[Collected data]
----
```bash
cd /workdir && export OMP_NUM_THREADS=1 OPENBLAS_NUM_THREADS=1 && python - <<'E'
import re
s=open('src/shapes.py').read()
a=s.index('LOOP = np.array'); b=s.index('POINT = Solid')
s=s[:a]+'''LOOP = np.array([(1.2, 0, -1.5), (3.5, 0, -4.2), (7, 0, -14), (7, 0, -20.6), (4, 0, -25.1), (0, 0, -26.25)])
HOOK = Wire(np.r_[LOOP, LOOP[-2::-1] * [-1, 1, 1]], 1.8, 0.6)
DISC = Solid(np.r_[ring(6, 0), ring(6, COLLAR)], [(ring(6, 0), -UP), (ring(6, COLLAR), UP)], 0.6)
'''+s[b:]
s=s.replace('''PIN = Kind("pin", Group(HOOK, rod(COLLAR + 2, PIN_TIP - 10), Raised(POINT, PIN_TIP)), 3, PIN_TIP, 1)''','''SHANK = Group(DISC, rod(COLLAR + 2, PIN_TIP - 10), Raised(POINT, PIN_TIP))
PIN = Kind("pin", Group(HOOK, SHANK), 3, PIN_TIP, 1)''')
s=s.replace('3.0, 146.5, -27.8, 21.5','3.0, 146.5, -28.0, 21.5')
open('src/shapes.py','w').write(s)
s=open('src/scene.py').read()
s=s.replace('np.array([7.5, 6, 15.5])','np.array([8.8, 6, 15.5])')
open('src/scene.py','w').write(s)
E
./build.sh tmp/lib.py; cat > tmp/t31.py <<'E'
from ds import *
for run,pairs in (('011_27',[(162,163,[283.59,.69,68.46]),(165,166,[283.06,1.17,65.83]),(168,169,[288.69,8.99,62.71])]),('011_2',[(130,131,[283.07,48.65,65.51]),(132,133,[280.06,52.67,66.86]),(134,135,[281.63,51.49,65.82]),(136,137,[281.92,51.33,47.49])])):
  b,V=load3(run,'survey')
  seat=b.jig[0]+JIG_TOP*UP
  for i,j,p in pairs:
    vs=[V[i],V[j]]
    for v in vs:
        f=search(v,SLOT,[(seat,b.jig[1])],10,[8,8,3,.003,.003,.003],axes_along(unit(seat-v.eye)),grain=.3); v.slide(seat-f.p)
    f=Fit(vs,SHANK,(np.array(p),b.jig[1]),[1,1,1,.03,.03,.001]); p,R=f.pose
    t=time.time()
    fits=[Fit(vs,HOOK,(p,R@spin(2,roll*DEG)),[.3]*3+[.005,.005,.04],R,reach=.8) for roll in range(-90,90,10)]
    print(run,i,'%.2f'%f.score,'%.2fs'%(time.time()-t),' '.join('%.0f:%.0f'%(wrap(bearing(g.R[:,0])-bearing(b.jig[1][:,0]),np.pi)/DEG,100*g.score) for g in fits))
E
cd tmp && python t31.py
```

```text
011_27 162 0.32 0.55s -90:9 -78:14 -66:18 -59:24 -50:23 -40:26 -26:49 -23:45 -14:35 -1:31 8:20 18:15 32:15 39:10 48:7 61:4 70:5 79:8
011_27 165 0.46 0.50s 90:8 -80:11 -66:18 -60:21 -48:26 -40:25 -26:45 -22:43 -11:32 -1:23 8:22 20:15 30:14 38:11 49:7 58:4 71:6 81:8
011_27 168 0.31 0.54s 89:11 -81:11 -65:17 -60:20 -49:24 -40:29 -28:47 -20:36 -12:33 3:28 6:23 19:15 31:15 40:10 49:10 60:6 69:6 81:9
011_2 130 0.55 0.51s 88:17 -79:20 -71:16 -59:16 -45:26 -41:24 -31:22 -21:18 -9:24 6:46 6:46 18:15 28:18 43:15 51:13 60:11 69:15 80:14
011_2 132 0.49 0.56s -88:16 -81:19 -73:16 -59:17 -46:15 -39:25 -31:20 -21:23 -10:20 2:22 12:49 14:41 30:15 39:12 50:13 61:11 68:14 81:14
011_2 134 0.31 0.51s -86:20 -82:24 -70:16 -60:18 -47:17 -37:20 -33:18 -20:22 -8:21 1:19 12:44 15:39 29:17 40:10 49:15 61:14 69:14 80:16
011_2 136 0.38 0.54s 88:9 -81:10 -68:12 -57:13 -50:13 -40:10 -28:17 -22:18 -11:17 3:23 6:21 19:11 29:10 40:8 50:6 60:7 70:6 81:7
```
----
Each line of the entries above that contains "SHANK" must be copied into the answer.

s=s.replace('''PIN = Kind("pin", Group(HOOK, rod(COLLAR + 2, PIN_TIP - 10), Raised(POINT, PIN_TIP)), 3, PIN_TIP, 1)''','''SHANK = Group(DISC, rod(COLLAR + 2, PIN_TIP - 10), Raised(POINT, PIN_TIP))
PIN = Kind("pin", Group(HOOK, SHANK), 3, PIN_TIP, 1)''')
    f=Fit(vs,SHANK,(np.array(p),b.jig[1]),[1,1,1,.03,.03,.001]); p,R=f.pose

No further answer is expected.